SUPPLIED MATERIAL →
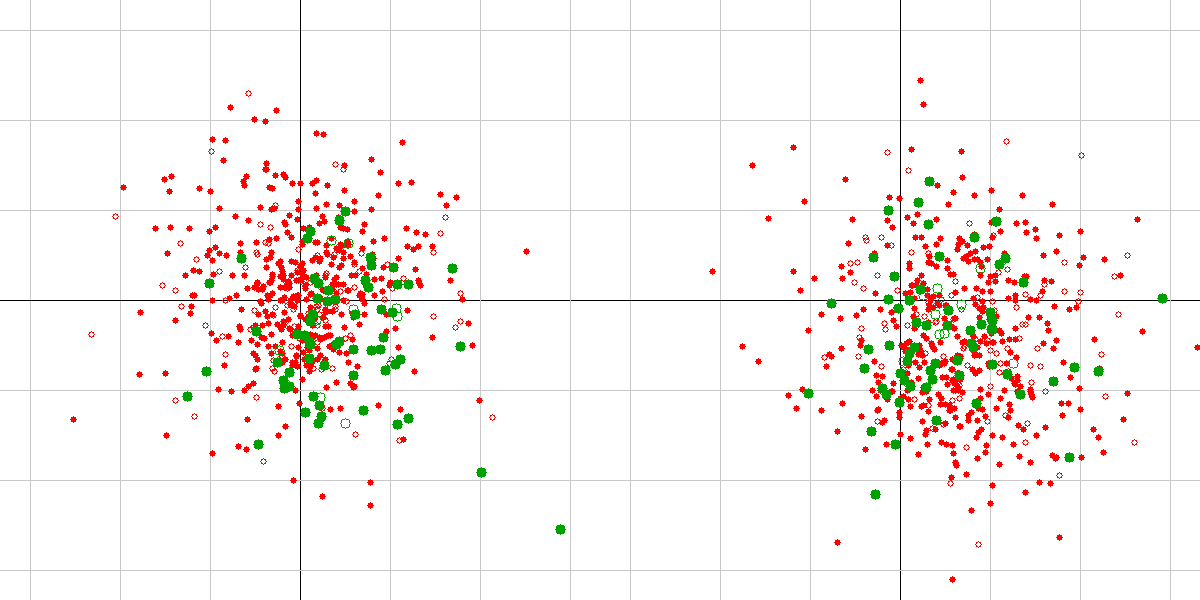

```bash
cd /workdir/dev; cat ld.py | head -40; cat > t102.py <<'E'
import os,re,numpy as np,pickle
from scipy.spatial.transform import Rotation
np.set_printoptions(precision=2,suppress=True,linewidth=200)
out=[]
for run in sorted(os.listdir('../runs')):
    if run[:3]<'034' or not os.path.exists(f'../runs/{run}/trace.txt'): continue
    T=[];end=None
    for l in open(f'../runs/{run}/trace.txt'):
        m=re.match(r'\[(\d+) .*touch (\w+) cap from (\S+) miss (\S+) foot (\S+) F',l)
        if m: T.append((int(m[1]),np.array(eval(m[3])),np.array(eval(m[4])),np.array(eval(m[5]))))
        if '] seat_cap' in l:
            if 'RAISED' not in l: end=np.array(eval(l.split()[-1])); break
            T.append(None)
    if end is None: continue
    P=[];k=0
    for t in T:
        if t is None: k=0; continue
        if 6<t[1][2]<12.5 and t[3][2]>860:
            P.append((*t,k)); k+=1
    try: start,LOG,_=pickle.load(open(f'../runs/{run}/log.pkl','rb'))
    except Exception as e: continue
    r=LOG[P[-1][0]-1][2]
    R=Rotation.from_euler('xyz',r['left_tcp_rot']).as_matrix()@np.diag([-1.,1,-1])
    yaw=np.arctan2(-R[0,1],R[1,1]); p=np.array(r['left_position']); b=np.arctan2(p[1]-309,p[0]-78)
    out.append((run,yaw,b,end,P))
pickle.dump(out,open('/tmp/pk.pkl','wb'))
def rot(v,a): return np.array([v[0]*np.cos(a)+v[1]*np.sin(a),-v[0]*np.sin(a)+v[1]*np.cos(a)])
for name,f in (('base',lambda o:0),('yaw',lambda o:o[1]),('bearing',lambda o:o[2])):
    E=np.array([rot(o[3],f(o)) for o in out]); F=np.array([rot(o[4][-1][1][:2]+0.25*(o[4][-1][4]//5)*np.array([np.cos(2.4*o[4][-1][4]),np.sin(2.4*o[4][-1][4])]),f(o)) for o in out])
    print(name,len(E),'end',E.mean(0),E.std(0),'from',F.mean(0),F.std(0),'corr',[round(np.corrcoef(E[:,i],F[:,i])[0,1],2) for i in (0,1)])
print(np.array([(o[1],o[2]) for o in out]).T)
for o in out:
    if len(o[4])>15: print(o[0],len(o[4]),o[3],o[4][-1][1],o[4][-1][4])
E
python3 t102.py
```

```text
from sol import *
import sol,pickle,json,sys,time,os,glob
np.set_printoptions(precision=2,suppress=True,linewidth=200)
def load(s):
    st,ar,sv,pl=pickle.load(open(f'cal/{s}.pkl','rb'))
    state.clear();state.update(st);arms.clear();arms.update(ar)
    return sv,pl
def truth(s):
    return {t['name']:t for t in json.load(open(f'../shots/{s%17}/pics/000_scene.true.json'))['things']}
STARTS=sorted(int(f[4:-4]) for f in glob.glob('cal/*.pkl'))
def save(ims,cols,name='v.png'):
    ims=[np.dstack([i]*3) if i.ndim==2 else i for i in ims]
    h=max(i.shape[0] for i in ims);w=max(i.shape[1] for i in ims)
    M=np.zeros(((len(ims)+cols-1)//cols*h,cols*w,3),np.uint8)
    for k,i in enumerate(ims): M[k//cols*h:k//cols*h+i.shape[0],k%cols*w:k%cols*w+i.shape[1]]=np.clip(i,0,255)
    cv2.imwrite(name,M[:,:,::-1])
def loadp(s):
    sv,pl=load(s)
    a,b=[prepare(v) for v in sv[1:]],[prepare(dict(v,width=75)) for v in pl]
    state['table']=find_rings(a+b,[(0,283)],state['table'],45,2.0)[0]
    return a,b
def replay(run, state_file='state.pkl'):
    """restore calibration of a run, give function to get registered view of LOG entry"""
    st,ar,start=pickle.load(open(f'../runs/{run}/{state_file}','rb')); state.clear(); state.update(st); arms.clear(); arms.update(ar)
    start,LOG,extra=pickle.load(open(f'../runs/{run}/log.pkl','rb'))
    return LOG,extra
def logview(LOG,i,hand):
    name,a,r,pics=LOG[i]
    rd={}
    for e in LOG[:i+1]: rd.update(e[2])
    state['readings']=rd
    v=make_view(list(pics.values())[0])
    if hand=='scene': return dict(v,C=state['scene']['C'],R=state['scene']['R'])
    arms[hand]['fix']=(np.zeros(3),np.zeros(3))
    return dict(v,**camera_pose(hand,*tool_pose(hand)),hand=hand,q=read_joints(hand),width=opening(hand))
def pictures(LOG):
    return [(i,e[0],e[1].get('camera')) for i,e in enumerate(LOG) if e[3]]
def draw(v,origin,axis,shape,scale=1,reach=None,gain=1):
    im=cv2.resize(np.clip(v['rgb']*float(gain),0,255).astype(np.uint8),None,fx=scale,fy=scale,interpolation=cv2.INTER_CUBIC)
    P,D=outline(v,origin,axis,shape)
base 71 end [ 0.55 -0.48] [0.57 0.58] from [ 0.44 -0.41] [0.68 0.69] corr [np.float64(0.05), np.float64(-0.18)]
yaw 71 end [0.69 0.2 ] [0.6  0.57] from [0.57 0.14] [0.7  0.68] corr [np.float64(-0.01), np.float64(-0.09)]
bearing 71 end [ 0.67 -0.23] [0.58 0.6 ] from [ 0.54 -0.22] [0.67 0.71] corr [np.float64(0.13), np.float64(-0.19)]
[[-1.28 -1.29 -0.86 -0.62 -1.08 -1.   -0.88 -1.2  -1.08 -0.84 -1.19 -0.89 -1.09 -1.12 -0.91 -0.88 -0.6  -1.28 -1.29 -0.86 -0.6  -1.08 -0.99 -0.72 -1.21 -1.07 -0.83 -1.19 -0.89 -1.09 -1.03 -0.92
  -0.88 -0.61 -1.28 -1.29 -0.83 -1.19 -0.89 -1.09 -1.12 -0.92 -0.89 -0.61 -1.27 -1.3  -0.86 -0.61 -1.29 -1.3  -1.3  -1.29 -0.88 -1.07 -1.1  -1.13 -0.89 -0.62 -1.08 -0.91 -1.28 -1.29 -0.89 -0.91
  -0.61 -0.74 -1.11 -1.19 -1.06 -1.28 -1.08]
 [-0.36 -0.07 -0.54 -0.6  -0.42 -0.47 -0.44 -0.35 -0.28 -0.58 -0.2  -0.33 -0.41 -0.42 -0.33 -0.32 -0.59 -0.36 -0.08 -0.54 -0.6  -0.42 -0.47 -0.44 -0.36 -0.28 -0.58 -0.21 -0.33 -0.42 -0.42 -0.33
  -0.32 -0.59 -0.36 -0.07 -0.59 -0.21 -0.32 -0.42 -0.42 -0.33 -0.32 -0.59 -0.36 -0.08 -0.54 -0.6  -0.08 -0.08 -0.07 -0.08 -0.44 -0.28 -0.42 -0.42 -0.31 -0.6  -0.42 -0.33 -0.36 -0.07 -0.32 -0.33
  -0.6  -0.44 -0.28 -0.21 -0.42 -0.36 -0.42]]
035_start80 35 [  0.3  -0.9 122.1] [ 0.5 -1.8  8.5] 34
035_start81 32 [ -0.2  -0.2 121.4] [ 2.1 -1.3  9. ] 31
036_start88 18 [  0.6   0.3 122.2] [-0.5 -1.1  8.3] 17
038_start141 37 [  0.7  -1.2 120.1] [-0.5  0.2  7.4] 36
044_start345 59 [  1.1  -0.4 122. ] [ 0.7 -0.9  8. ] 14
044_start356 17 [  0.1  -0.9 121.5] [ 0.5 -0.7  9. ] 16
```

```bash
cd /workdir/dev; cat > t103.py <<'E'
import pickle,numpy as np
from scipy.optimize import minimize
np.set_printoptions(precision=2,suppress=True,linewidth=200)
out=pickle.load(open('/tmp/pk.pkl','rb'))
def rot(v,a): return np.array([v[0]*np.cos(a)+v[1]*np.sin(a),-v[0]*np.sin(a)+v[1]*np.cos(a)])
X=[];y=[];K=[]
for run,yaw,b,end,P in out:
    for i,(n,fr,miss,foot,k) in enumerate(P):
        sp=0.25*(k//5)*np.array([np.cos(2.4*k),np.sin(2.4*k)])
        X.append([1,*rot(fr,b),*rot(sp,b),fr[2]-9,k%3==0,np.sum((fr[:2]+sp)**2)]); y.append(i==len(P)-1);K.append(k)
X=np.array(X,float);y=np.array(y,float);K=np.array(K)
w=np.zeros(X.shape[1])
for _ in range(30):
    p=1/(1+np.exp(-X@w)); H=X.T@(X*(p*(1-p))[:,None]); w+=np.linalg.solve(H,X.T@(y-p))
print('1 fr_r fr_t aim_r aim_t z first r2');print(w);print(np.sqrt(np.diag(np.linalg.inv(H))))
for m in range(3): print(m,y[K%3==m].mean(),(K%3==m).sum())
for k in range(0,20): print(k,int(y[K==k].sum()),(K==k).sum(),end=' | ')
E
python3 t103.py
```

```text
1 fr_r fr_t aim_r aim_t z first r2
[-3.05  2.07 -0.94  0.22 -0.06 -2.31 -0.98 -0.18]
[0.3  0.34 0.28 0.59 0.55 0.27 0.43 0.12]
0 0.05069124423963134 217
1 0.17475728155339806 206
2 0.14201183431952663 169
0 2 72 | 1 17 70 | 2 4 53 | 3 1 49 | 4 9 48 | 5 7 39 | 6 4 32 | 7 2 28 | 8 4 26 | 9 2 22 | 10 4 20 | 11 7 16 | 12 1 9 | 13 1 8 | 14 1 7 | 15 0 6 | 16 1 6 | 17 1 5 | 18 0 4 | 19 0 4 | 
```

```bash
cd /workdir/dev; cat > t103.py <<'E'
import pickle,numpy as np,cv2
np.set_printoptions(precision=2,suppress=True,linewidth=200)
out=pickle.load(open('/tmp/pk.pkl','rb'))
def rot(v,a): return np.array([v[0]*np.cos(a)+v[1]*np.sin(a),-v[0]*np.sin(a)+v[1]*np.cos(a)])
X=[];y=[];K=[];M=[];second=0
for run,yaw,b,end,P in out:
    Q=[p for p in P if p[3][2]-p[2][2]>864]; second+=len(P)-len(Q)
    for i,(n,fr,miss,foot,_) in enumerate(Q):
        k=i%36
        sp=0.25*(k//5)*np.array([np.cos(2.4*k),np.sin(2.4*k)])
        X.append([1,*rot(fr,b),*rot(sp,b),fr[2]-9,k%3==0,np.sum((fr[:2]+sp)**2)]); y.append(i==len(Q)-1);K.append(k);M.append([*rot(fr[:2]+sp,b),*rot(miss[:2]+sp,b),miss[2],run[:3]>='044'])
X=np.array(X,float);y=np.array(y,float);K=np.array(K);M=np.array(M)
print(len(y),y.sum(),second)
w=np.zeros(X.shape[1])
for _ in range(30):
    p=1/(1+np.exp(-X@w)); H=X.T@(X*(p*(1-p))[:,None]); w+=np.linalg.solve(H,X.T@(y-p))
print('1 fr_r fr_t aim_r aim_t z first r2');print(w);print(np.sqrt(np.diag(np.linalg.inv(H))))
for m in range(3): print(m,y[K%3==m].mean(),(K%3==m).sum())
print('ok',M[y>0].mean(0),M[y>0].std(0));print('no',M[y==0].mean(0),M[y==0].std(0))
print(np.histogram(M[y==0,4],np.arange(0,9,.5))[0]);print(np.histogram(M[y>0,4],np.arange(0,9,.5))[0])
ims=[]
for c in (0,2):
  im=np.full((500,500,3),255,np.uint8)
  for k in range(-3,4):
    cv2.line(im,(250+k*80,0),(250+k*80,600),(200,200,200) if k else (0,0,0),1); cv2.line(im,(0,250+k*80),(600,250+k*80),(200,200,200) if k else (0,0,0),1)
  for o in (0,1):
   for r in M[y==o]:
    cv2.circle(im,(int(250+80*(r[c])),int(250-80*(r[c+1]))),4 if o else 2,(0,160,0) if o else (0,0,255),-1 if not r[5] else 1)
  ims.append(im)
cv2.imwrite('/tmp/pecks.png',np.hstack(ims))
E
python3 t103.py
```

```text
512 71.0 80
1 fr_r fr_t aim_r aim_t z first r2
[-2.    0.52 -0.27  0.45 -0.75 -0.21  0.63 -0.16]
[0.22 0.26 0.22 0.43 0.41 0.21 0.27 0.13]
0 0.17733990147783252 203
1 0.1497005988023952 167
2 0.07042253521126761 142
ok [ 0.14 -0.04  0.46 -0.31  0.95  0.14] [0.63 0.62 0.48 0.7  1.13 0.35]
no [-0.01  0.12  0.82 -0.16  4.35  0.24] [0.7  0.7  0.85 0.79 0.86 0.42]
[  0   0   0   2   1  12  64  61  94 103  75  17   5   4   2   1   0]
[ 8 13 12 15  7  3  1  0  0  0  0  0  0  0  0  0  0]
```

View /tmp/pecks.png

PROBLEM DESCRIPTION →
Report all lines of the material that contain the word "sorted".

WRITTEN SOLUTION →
for run in sorted(os.listdir('../runs')):
STARTS=sorted(int(f[4:-4]) for f in glob.glob('cal/*.pkl'))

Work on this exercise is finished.